Murrow’s mother Ethel, a former Methodist, converted to strict Quakerism after marrying Roscoe, whose ancestors included a Quaker missionary. Ethel was a strict disciplinarian and nightly required each of her sons to read aloud a chapter of the Bible. From her, the boys inherited inverted phrasing including “I’d not,” “it pleasures me,” and “this I believe,” later chosen as the name of the CBS Radio Network program Murrow hosted from 1951 to 1955.

Young Edward R. Murrow

Egbert (he changed his first name to Edward when he was in his 20s) was just 6 when his family moved across the country to homestead near Blanchard, Washington, in Skagit County, 30 miles south of the Canadian border. His dad eventually found work as a brakeman on a local logging railroad and later became a locomotive engineer. The boys attended the local two-room school and worked on nearby farms during the summer, hoeing corn, weeding beets, and mowing lawns.

As teenagers, the Murrows attended Edison High School. There Egg, as his parents called him, pursued a variety of interests, joining the orchestra and glee club, playing baseball and basketball, and serving as president of the student body his senior year. He even drove the high school’s Model T bus (“no self-starter, no anti-freeze,” he later wrote) about 30 miles a day during his junior and senior years. He noted the route included 11 unguarded grade crossings, “which troubled my mother considerably.”

But it was his skills in leading the high school debate team that attracted the most attention. Once English teacher Ruth Lawson convinced Murrow to join three girls on the team, the Edison quartet became recognized as the best in the region. In a foreshadowing of the future, Murrow was the star.

Because he didn’t have the money to attend college immediately after high school, Murrow spent a year working in the timber industry, saving his earnings.
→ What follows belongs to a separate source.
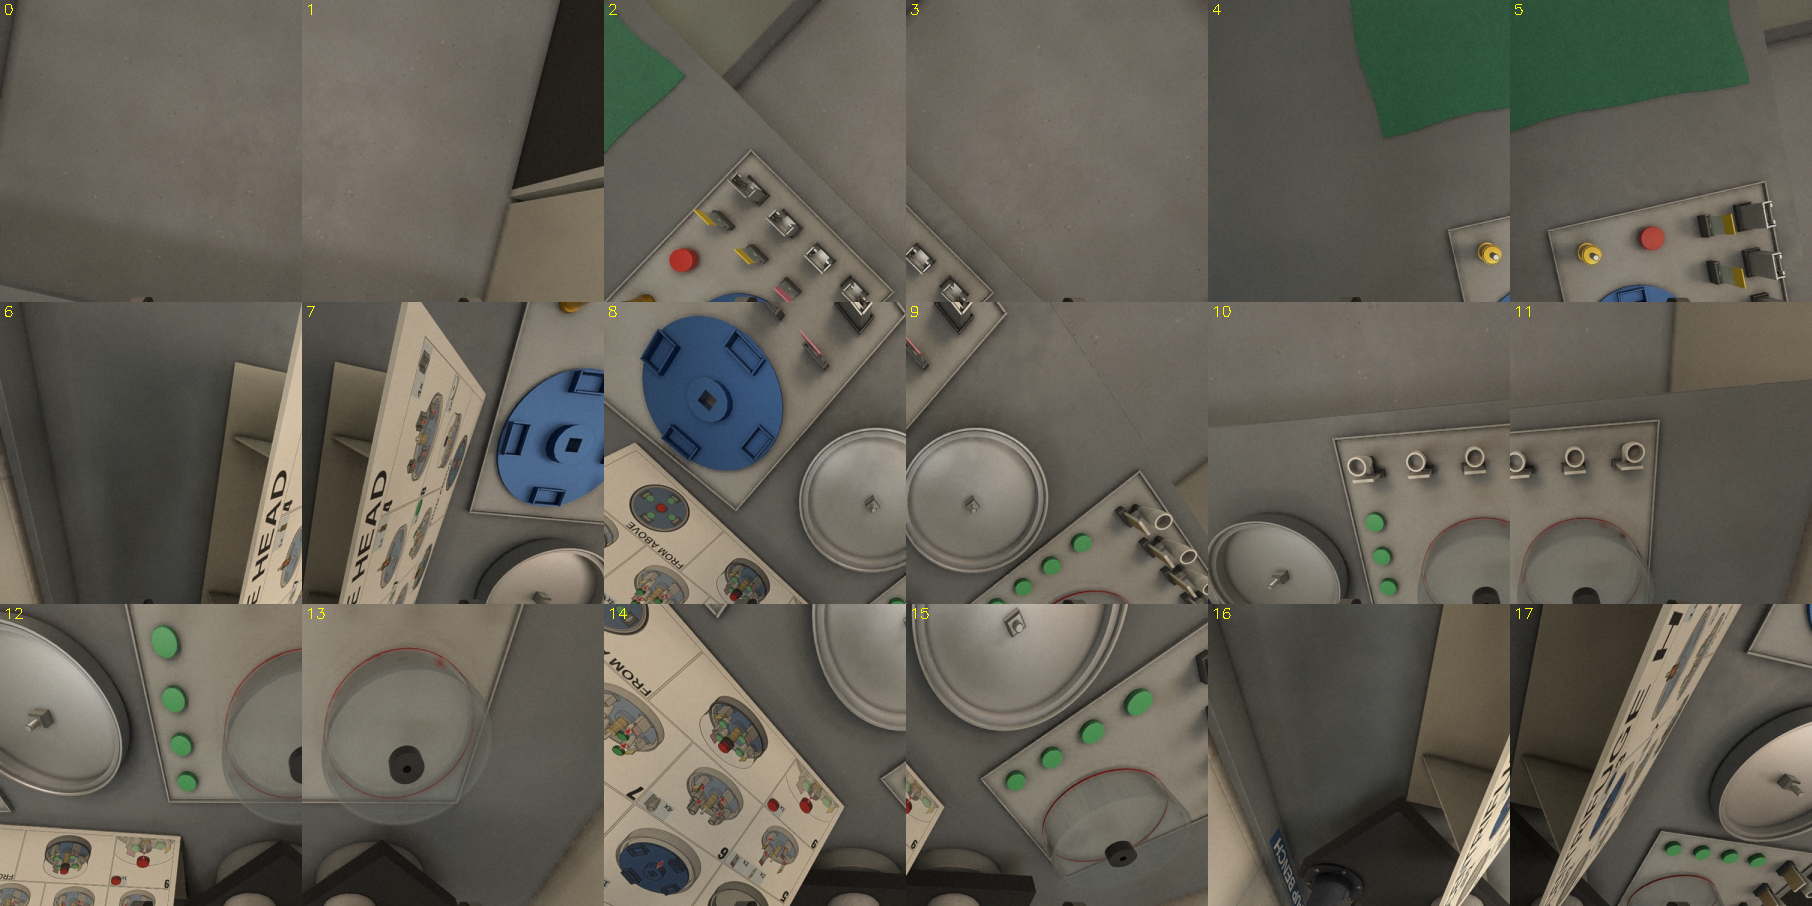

It wasn’t a spur-of-the-moment decision; he had worked in logging camps each summer since the age of 14.

Murrow never forgot the humble, working class environment in which he grew up. It would profoundly influence his views about justice and fairness—particularly when the underrepresented were involved—for the rest of his life.


“He set standards of excellence that remain unsurpassed.”
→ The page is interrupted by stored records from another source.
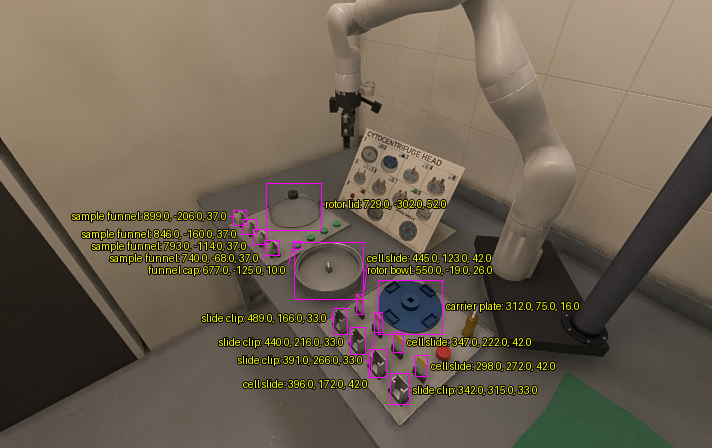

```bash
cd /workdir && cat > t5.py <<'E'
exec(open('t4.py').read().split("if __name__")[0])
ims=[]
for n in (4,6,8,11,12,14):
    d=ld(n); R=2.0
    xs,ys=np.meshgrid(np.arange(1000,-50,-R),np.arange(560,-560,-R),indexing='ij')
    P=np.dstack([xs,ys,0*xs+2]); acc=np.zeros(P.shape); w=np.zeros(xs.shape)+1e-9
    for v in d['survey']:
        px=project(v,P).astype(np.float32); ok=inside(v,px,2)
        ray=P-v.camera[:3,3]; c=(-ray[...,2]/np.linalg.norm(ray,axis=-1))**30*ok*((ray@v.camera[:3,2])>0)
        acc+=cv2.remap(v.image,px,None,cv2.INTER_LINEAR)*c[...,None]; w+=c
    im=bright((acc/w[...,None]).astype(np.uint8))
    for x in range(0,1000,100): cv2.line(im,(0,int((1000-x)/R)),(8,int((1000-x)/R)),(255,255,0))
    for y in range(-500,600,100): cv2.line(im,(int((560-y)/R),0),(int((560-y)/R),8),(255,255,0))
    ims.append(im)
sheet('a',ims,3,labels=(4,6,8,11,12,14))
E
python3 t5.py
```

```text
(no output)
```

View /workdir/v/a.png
—Inscription on a plaque dedicated to Murrow in the lobby of CBS headquarters in New York City


Protégé

Murrow followed the example of his brothers and enrolled at WSC for fall semester 1926. Halfway through his freshman year he met Ida Lou Anderson, a 1924 WSC graduate herself, who had returned to Pullman to teach after earning a master’s degree in speech at the University of Chicago.

Anderson had enrolled as an undergraduate uncertain about her purpose in life. Childhood polio had left her short of stature, frail, and with a hump on her back. To walk, she had to move her spindly legs forward with a twisting motion at the hips. Feeling ostracized because of her appearance, she nearly dropped out of school.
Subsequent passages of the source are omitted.